Vivo seems to be too aggressive in showing its research work recently. It’s not too long when the company showed a concept smartphone called APEX, that had no interruption on the screen but display from one edge to the other and from one corner to the other.

While such a phone is already in news to show off in coming months if the rumors to be believed, other major product from Vivo is its Under Display fingerprint scanner. Tagged with “UD” Vivo recently launched its X20 UD and X21 UD to feature that invisible fingerprint scanner under the display.

All that fancy work aside, Vivo is also focusing on selfie cameras when you look at their recent releases such as Vivo V9. With the price tag of PKR 38,000/- that phone gives unsurprisingly similar looks that are of an iPhone X when you first look at it. Then your attention goes directly at that notch on the top of the display and you say that it’s much smaller comparatively and actually looks good on that bright screen.

First thing first – the first impression of the Vivo V9 won’t let you down, especially the model with glossy back finish. Indeed Vivo V9 has an impressive display properties with most thin bezels around the screen. But what else does this phone has to offer from within, that’s what we’ll talk about here in this review.

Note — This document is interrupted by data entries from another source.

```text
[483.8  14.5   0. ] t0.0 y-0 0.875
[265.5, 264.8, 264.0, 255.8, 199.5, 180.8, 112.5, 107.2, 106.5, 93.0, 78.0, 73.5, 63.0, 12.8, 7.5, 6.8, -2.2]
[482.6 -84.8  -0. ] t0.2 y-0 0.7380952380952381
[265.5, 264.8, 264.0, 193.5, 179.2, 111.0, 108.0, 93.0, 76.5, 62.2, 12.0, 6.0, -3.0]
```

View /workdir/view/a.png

Vivo V9 – photo by KA/Tech Prolonged

Why not first have a quick look over the features of Vivo V9? It comes with 6.3-inch large display in relatively smaller volume. With a dual-camera setup on the back and 24MP camera on the front, this phone is powered by Qualcomm Snapdragon 626 Octa-core processor coupled with 4GB RAM and 64GB internal storage.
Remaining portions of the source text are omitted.